Os liberticidas, a mentira industrializada e a destruição da democracia – parte 1
Vivemos um tempo em que os algozes da liberdade se apresentam como seus paladinos, e os defensores da mentira, como vítimas. Os liberticidas, com sua retórica de ódio e sua fé cega em palavras vazias corrompem a democracia por dentro, transformando a alienação em programa e a ignorância em virtude. Este é o retrato de um Brasil onde a verdade se tornou refém de interesses antinacionais e antipopulares
Por: Rogério Baptistini, sociólogo e professor universitário.
O filósofo político Michelangelo Bovero aborda, no capítulo 4 de Contra o Governo dos Piores, a questão fundamental da distinção entre liberdade e autonomia. Embora frequentem os mesmos debates, não são a mesma coisa. Como ele explica, se todos os casos de autonomia são casos de liberdade, o oposto nem sempre é verdadeiro. É preciso, portanto, distinguir os conceitos das palavras e os significados afins. E isso nos interessa sobremaneira nestes tempos em que os liberticidas se apresentam às massas como defensores da liberdade ameaçada.
Seguindo outra lógica argumentativa, Marshall Berman, que foi professor de teoria política e urbanismo na City University of New York, explica, em um capítulo de sua tese de literatura incorporado ao livro Aventuras no Marxismo, o paradoxo que a liberdade representa no projeto de Marx. Ora ele a entende como valor, ora como fato, ora como conquista. Como fato, a liberdade é algo ao qual estamos condenados, uma verdade acerca de nossa condição humana; como conquista, é o resultado de um difícil trabalho de libertação das ilusões de época que nos aprisionam, em que tudo está dominado pelo fetichismo. Uma passagem célebre de O Capital ilustra bem essa ideia: “Assim como na religião o homem é governado pelos produtos de sua própria mente, na produção capitalista ele é governado pelos produtos de suas próprias mãos”.
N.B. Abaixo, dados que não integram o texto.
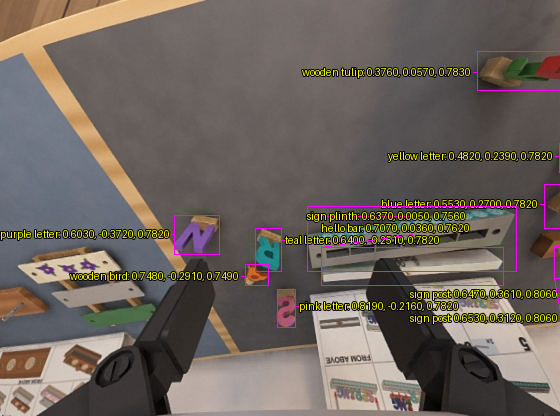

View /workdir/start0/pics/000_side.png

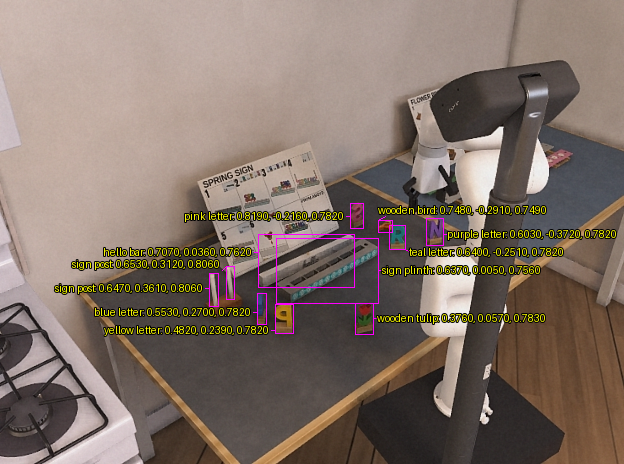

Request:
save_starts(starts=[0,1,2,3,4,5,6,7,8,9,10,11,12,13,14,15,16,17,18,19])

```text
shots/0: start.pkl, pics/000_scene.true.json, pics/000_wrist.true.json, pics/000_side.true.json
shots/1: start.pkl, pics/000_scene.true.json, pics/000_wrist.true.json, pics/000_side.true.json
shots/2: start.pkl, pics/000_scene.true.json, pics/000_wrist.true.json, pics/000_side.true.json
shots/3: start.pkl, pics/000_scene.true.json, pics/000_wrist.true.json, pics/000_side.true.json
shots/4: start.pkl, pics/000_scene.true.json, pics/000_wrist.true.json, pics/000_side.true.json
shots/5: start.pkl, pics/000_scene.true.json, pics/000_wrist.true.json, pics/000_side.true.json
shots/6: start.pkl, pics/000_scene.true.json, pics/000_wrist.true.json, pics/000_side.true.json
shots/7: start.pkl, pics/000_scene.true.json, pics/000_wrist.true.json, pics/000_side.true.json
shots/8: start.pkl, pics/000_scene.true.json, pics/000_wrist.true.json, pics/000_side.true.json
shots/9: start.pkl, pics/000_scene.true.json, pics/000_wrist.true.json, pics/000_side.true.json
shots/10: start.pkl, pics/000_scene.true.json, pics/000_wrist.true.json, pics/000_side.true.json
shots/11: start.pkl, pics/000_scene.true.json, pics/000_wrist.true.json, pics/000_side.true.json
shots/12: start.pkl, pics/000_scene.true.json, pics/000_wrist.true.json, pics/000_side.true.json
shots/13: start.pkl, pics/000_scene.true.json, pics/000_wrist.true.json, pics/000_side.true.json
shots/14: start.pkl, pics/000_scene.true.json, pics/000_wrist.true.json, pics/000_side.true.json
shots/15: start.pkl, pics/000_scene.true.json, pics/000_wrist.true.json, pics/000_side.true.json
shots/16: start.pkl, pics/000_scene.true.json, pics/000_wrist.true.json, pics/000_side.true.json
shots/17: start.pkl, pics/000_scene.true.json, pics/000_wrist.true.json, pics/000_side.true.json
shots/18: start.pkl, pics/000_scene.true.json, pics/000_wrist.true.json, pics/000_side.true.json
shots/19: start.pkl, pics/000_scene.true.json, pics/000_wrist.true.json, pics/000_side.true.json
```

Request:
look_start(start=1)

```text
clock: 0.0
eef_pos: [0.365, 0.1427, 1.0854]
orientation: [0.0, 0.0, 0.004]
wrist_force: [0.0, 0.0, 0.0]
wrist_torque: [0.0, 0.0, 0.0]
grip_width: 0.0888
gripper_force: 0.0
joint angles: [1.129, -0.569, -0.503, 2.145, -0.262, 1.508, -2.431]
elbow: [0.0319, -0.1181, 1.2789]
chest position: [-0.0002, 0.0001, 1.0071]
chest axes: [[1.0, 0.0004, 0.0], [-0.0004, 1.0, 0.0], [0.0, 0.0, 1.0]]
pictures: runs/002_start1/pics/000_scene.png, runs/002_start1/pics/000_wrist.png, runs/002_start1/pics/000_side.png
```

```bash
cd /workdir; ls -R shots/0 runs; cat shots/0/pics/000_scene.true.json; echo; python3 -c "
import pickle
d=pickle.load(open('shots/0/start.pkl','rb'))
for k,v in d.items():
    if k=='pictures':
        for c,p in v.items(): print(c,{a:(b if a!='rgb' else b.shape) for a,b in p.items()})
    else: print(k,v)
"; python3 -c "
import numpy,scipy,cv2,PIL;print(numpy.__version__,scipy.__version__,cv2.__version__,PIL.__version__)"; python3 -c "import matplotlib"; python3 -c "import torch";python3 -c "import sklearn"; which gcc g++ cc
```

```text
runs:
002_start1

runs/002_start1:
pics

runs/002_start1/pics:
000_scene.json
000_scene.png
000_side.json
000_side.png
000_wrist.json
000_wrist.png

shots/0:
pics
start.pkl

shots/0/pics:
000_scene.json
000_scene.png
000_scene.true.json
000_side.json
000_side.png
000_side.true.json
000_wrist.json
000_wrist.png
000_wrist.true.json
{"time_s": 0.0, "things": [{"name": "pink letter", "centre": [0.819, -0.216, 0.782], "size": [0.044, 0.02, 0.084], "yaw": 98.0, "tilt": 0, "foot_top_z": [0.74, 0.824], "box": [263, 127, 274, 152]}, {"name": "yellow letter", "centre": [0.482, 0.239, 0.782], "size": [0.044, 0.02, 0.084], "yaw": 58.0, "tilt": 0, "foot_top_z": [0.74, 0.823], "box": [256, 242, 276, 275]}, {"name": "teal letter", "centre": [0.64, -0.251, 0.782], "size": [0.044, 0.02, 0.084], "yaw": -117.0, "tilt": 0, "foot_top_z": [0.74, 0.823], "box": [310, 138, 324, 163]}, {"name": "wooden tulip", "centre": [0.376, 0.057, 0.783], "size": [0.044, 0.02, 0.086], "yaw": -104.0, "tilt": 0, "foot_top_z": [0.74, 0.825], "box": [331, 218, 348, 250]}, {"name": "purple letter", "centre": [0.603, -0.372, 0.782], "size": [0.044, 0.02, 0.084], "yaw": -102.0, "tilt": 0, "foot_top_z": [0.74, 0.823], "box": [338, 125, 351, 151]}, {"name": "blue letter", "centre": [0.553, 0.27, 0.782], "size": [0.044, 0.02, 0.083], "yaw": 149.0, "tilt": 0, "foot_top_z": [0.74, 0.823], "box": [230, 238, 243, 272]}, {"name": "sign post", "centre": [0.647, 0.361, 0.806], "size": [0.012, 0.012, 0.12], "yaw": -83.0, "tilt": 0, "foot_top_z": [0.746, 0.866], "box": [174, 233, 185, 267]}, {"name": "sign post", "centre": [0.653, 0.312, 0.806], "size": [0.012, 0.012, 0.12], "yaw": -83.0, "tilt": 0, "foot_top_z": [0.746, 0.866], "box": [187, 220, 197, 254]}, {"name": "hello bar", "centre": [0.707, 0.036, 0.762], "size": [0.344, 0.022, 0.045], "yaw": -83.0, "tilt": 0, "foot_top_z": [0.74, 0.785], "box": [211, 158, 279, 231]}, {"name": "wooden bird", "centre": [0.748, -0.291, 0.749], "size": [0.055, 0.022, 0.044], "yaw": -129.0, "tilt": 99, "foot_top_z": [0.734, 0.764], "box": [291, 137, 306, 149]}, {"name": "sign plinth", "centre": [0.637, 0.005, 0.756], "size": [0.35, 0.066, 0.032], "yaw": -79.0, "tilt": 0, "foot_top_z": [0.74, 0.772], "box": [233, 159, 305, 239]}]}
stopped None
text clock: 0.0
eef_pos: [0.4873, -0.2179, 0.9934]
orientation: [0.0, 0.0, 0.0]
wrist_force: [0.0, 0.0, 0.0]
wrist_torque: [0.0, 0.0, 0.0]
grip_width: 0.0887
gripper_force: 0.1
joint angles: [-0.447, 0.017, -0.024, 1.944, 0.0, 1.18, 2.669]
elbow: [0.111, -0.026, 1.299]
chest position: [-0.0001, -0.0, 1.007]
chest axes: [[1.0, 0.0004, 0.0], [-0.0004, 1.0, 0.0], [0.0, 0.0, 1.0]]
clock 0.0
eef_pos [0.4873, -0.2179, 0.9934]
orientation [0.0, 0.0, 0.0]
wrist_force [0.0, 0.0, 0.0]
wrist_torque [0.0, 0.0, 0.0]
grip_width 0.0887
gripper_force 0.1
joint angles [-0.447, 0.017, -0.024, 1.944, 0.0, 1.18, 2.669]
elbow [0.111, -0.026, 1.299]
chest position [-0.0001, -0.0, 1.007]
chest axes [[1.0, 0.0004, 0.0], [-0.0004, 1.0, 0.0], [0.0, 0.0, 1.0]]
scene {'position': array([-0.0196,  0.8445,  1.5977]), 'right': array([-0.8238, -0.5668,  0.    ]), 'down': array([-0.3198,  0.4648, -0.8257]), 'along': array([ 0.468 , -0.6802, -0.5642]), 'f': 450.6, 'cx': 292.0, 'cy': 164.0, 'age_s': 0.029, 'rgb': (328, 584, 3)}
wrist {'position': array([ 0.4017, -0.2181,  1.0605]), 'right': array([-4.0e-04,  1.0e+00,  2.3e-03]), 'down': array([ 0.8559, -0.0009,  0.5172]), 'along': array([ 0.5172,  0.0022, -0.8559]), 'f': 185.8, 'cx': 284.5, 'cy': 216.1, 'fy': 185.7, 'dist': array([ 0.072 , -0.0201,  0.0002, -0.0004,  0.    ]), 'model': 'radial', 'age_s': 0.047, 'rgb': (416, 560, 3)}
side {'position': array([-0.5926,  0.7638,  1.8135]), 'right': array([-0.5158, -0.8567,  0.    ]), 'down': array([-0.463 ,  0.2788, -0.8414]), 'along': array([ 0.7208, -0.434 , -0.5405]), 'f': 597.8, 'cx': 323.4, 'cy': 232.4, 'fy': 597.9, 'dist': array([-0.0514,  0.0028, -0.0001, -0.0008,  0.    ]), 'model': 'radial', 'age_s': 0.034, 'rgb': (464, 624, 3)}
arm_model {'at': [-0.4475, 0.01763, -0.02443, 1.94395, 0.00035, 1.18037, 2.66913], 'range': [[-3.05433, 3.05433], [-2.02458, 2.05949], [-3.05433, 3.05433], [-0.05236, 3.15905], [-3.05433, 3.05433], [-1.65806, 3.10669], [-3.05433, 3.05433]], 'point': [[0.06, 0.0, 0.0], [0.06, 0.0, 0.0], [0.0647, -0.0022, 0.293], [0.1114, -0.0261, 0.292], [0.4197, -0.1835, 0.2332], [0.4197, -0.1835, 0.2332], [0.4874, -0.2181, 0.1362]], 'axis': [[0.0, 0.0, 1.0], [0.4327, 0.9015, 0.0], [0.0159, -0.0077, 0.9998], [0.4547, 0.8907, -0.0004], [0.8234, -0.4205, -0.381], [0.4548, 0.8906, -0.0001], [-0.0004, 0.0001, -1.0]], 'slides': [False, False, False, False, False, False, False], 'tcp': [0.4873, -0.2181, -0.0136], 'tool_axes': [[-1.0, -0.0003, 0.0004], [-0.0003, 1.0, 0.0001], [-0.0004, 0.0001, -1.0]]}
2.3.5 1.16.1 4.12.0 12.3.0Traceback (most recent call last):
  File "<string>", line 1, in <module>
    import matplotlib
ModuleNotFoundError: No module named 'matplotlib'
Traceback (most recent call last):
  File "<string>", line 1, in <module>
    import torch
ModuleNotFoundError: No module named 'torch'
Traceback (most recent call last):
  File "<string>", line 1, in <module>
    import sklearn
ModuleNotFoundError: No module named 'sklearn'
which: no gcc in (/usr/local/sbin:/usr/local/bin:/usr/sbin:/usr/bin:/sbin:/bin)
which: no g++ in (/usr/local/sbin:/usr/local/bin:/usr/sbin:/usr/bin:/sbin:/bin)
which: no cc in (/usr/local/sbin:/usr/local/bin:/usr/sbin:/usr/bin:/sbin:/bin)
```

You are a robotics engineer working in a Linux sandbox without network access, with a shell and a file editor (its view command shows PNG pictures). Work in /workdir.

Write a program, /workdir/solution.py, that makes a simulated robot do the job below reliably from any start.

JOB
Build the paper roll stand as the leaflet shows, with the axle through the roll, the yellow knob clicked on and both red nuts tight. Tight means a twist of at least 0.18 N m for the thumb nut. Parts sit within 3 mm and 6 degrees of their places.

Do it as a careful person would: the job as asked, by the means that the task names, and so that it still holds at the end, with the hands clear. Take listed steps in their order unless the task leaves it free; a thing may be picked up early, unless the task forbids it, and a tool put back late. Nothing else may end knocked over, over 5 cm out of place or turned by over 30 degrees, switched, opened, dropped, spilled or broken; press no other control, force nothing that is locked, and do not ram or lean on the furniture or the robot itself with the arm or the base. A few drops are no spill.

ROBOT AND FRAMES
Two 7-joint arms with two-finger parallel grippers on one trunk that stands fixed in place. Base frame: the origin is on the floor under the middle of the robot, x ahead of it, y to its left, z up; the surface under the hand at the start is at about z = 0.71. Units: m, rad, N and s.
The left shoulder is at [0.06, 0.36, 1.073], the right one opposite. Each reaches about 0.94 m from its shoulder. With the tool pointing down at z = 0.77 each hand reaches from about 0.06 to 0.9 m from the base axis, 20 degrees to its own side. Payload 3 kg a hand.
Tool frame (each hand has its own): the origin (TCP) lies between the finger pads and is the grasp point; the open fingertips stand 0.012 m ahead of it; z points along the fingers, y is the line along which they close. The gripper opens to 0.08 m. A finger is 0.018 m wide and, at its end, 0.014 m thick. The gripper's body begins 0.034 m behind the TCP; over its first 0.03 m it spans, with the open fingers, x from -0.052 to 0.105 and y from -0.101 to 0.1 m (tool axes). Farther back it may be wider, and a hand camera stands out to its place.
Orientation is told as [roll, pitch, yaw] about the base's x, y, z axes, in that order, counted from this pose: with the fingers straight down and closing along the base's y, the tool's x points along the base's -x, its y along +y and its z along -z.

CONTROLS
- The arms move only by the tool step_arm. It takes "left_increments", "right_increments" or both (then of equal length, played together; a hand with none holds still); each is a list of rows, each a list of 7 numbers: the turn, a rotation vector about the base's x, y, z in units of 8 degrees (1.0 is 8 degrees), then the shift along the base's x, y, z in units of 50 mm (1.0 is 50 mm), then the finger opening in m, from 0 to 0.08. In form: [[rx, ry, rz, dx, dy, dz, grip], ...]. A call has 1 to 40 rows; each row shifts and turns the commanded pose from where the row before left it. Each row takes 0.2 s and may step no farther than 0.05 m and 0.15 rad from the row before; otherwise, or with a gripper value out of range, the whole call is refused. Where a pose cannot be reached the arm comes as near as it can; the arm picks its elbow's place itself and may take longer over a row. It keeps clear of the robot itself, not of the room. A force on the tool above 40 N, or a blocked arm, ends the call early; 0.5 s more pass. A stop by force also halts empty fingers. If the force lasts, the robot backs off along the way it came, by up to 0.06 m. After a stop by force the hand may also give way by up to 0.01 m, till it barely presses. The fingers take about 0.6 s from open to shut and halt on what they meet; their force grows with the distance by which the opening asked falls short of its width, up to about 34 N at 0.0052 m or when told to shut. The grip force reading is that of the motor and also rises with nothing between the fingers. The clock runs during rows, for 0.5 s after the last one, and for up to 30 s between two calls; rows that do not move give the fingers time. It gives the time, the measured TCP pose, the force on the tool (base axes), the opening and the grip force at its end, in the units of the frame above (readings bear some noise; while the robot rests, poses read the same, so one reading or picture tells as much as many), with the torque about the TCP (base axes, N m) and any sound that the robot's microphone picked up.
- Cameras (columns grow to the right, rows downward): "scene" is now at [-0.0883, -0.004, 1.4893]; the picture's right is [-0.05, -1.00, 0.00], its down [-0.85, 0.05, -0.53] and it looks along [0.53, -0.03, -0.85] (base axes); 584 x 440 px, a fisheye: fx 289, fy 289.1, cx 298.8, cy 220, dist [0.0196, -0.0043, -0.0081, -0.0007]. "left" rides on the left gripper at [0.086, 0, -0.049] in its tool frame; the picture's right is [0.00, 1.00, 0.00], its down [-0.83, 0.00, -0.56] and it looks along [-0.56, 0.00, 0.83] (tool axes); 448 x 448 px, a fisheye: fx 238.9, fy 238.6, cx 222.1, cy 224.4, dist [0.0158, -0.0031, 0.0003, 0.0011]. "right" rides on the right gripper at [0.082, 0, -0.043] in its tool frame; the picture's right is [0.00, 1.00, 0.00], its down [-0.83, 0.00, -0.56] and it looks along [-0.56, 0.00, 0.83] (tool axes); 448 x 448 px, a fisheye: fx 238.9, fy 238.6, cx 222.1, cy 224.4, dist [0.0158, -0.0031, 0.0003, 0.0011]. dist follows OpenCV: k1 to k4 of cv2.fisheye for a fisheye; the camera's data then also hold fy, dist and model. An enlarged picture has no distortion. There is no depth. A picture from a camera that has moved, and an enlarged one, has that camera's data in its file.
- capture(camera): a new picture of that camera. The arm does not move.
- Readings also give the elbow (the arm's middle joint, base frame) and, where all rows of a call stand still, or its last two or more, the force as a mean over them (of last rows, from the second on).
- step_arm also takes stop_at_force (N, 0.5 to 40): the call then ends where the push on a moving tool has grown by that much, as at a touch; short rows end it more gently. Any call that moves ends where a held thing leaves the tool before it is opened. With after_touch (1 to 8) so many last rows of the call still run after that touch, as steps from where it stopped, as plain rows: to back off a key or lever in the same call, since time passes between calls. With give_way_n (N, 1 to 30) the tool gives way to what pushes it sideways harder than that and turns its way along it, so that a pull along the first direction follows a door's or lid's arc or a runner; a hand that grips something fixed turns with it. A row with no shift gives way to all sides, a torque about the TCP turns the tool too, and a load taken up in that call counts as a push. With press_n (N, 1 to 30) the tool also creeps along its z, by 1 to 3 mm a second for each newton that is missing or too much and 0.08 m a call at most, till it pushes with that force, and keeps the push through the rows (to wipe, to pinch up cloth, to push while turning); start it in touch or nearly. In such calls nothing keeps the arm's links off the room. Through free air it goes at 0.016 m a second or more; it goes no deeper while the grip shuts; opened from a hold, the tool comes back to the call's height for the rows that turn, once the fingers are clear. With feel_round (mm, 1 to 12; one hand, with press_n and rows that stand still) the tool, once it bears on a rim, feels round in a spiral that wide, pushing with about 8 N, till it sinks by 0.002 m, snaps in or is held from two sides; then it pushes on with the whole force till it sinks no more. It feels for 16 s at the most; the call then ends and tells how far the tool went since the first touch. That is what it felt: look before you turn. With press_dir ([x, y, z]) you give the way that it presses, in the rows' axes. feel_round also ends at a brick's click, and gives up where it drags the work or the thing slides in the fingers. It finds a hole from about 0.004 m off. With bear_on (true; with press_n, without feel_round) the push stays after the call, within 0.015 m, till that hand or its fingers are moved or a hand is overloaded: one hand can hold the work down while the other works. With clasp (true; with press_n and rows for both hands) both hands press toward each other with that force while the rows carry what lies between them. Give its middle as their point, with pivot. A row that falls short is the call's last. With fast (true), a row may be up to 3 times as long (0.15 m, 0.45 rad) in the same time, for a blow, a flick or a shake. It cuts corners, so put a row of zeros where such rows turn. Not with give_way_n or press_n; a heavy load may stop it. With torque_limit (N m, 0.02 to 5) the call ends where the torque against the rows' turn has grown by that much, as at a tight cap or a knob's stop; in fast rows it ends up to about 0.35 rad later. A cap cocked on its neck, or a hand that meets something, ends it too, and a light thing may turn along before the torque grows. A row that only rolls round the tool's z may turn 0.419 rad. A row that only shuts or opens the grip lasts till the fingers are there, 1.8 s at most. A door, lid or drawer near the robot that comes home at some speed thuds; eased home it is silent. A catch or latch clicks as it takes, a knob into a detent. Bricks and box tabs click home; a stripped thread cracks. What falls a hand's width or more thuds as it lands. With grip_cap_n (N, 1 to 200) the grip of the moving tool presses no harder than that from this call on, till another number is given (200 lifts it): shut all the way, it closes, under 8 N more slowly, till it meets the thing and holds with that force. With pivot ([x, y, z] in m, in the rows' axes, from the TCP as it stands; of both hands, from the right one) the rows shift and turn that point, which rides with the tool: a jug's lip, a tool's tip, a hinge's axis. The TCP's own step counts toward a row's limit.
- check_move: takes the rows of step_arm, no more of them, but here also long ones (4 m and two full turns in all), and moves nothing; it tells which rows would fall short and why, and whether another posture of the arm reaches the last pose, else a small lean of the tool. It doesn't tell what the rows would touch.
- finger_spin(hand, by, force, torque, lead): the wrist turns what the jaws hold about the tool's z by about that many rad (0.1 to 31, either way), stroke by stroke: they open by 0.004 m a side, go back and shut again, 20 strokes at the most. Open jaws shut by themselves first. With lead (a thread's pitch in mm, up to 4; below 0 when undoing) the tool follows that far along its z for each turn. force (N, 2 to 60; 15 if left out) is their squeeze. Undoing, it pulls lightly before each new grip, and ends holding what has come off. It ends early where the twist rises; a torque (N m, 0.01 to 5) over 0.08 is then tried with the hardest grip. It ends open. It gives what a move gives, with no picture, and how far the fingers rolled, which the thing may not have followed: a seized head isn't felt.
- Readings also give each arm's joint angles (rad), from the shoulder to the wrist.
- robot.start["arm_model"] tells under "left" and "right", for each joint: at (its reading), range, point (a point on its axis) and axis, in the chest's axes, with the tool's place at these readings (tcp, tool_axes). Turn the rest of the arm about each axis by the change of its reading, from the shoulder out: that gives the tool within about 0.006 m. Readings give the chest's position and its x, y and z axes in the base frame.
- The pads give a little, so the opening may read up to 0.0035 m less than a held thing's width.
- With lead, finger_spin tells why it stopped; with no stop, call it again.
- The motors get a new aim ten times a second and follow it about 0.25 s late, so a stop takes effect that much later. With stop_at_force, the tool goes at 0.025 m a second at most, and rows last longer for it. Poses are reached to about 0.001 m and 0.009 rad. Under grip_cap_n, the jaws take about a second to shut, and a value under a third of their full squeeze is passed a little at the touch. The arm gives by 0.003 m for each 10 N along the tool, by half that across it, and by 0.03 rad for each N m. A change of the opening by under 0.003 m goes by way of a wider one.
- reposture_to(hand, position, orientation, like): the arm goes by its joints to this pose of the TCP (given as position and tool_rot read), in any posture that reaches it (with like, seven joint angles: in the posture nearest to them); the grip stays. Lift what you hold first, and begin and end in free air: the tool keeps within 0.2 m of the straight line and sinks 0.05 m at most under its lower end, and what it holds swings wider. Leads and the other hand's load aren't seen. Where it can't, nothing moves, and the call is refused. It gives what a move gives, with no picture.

Conforme esclarece Berman, o agente da arte de enganar é o próprio homem, que não se vê como senhor do resultado de seu próprio trabalho. E o seguinte trecho de A Sagrada Família ilustra o drama: “A escravidão da sociedade civil é aparentemente a maior das liberdades, pois parece deixar o indivíduo perfeitamente independente. O que o indivíduo entende como sua própria liberdade é o movimento (não mais refreado ou restringido por um vínculo comum ou pelo homem) dos elementos alienados que compõem sua vida como a propriedade, a indústria, a religião; na verdade, esse movimento é a perfeição da escravidão”.
Pois bem, após essa digressão, voltamos ao que importa nestes nossos tempos, que é a questão da oposição mais comum à ideia de liberdade contida na noção de escravidão. Livre é alguém que não é escravo, que age sem amarras. Os liberticidas, no entanto, falam de várias liberdades. Confundem os ingênuos com liberdades fundamentais da pessoa e outras liberdades, como a econômica, tratando-as como se fossem a mesma coisa, ainda que conectadas. Além disso, não falam do que é fundamental, que é o que significa ser livre, conquistar a liberdade e a relação desta com o poder.